Lake Megantic is little-known outside of eastern Quebec, but its recreational reputation is growing. The 6500-plus acre lake garnered little common awareness after its discovery in 1646 by Father Gabriel Druillettes, except for Benedict Arnold’s use of the lake and north-flowing Chaudiere River to attack Quebec City in 1775. Due to its inaccessibility on the northern slopes of the Appalachian Mountains, the lake didn’t see much European settlement until the arrival of the Canadian Pacific Railway. CPR built the final section of its transcontinental railway along the lake’s eastern shore. Hundreds of thousands of new immigrants passed within sight of Lac Megantic on their way west into the Canadian plains and the United States by train. Source of the important Chaudiere River, the lake soon supported the small town of Lac Megantic at the river outlet. The local population centered around fishing, logging and granite-quarrying for many years until tourists discovered its ample charms.

Lake Megantic, locally known as Lac Megantic, has become one of the most popular places in eastern Quebec to enjoy water sports, camping, fishing, hiking, mountain biking and nature observation. The City of Lac Megantic is the largest town along the lake, but the villages of Marston, Frontenac and Piopolis also command sections of the nearly 30-mile shoreline. Several campgrounds and municipal and public beaches offer excellent swimming and access to the water. Long, narrow and deep, Lake Megantic is what is referred to as a ‘finger lake’, a body of water left in a valley after glaciers receded from the area. The lake averages about 2 miles in width, allowing Piopolis to become internationally-known as the site of open swimming competitions. In 2012, the Provincial Government of Quebec supported the FINA 10km Marathon Swimming World Cup-Lac-Megantic event here. Registration for the 2013 International Crossing of Lake Megantic, an annual event for professional open-water swimmers, is currently underway.

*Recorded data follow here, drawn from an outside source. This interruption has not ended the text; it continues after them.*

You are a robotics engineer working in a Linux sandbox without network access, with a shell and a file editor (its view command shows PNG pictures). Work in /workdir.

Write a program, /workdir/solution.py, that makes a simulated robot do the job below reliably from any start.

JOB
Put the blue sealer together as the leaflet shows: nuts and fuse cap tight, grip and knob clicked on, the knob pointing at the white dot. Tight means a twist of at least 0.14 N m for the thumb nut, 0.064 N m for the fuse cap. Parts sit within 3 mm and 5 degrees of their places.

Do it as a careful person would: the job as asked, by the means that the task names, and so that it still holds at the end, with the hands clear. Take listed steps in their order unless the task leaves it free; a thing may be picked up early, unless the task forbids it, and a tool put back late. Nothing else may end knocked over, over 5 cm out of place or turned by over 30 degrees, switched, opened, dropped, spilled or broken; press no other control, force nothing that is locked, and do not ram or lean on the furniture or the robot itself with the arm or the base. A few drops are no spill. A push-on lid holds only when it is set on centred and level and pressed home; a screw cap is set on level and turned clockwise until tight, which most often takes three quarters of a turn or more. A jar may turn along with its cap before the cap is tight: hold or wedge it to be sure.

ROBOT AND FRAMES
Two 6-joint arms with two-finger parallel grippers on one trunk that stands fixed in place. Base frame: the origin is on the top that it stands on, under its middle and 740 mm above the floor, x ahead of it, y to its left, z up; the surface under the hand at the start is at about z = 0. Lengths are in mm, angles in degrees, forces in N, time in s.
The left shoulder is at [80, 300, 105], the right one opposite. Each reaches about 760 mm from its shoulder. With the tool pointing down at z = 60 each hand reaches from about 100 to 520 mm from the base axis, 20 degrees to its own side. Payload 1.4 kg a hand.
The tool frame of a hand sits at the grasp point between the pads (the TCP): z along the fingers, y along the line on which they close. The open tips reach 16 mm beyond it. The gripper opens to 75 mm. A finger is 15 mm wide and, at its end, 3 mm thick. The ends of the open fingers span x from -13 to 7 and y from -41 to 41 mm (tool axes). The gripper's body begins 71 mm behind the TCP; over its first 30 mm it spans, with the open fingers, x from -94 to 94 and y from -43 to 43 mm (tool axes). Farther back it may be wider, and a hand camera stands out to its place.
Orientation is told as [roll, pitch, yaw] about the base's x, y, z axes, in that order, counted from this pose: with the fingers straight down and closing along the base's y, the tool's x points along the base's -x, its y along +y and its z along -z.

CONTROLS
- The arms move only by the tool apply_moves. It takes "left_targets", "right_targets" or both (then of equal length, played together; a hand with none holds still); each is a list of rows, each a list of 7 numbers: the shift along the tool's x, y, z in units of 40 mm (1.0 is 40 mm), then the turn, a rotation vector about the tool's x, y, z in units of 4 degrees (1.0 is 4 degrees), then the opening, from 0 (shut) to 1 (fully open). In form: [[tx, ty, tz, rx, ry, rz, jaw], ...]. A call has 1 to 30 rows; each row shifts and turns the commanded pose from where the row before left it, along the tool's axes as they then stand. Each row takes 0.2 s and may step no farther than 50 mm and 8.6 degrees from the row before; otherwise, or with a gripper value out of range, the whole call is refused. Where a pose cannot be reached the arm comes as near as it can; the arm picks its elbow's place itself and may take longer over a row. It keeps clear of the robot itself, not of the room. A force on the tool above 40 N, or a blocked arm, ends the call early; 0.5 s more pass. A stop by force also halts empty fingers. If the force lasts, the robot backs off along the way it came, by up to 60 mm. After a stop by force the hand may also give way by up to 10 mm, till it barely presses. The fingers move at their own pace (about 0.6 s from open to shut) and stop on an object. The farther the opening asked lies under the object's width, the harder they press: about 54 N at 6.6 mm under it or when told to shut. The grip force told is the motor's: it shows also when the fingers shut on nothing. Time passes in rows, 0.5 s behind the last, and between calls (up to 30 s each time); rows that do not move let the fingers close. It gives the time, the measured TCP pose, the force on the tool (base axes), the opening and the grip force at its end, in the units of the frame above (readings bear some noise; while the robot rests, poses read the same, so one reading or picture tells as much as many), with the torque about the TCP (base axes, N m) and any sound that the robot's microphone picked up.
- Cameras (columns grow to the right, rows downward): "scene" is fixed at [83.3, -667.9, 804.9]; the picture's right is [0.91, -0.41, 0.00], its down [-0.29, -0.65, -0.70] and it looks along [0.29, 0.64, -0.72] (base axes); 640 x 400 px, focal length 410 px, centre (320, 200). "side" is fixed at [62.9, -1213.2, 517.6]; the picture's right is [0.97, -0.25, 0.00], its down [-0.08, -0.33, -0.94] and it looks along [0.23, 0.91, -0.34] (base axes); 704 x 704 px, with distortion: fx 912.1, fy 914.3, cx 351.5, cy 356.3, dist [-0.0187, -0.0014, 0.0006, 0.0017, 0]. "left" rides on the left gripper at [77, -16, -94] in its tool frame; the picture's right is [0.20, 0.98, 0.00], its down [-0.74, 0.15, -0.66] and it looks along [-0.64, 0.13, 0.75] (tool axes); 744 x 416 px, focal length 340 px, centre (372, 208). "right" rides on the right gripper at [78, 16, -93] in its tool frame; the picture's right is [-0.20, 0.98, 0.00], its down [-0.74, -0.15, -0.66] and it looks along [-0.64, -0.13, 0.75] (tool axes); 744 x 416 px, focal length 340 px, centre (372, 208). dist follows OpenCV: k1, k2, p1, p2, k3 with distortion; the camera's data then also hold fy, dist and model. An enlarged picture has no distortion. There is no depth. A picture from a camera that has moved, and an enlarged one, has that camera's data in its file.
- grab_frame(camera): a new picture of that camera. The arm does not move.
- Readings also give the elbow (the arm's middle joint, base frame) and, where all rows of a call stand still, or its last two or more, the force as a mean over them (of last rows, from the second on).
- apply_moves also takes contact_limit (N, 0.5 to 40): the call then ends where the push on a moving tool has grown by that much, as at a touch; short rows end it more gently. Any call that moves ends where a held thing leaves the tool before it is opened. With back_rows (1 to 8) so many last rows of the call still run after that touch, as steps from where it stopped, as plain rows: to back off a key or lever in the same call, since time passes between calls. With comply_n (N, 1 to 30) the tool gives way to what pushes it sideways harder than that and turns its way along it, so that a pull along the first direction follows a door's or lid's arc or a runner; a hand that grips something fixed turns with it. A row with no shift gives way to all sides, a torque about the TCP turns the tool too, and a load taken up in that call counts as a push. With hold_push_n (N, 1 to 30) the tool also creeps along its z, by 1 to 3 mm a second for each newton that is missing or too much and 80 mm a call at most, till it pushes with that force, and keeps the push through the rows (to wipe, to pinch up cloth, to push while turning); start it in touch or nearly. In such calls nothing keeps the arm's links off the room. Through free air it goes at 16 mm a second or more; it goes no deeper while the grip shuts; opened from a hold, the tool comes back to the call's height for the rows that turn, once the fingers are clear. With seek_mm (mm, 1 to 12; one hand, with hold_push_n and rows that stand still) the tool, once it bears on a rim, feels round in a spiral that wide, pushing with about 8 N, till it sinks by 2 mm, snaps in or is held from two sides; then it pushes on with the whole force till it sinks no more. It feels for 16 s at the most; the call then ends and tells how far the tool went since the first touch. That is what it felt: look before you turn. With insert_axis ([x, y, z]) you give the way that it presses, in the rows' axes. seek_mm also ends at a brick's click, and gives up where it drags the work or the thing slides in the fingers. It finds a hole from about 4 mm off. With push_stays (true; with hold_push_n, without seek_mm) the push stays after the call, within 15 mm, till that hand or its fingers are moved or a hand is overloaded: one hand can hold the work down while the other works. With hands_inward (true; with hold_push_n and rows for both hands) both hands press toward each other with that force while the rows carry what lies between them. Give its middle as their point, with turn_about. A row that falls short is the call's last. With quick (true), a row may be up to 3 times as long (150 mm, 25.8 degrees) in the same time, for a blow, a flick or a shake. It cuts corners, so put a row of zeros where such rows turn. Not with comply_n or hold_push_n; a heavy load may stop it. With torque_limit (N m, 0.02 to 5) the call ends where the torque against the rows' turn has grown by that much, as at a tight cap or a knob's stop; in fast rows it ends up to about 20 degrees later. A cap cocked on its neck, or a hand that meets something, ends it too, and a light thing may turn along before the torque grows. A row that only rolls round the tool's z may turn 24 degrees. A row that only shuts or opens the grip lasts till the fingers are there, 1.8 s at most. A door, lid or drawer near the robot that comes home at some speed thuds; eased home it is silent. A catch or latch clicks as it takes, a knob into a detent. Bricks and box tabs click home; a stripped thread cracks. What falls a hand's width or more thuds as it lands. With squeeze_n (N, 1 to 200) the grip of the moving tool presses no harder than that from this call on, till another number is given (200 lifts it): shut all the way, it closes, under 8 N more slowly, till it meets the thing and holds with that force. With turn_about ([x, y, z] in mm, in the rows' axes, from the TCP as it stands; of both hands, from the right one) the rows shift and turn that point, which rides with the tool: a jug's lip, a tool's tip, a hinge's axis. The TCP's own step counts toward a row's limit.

One need not be a world-class swimmer to enjoy the lovely beaches of Lake Megantic, however. A beautiful recreational facility near the City of Lac Megantic offers an excellent sand beach, over 300 campsites, an aerial treetop zip-line course, sailing school, boat launch, picnic and playground areas, and even Wi-Fi internet access in some areas. Room rentals and cabins are available here. The largest marina in eastern Quebec is located on the lake and has room for over 100 boats to berth. The City of Lac Megantic has developed a variety of amenities attractive to tourists and has become a favorite place for a winter sports vacation. A number of locations offer downhill and cross-country skiing, snowshoeing, dog-sledding excursions, snowmobile trails, and winter camping. Lac Megantic also sports an 18-hole golf course, large upscale mall, many inns, rental chalets, private guest rentals, hotel rooms, guest cottages and nightlife. An annual Winter Carnival gives the opportunity to enjoy such amusements as a golf tournament on the ice, ice soccer, torch-lit cross-country skiing and snowshoeing, and general all-around fun for all ages. A summer family event enjoyed by many visitors is the 48-km Grand Tour of Lac Megantic, a cycling tour of the lake.

Many miles of hiking and nature trails circle the lake and nearby mountains. Several trails are designed for mountain bikes, including one that encourages bike camping and provides both tent platforms and rough cabins available by reservation. Some of the small bays are popular with fishermen who come seeking lake trout, splake, landlocked salmon, char, walleye, pike, muskellunge, bass and other common species of fish. Victory Bay, in the town of Marston, is known as one of the best areas for both summer fishing and ice fishing. Small boats can be rented here, and the village businesses are always eager to supply visitors with fishing advice. Some commercial fishing still occurs here. In fact, the name Megantic comes from an Abenaki word meaning either ‘place of the salmon trout’ or ‘where the fish gather’.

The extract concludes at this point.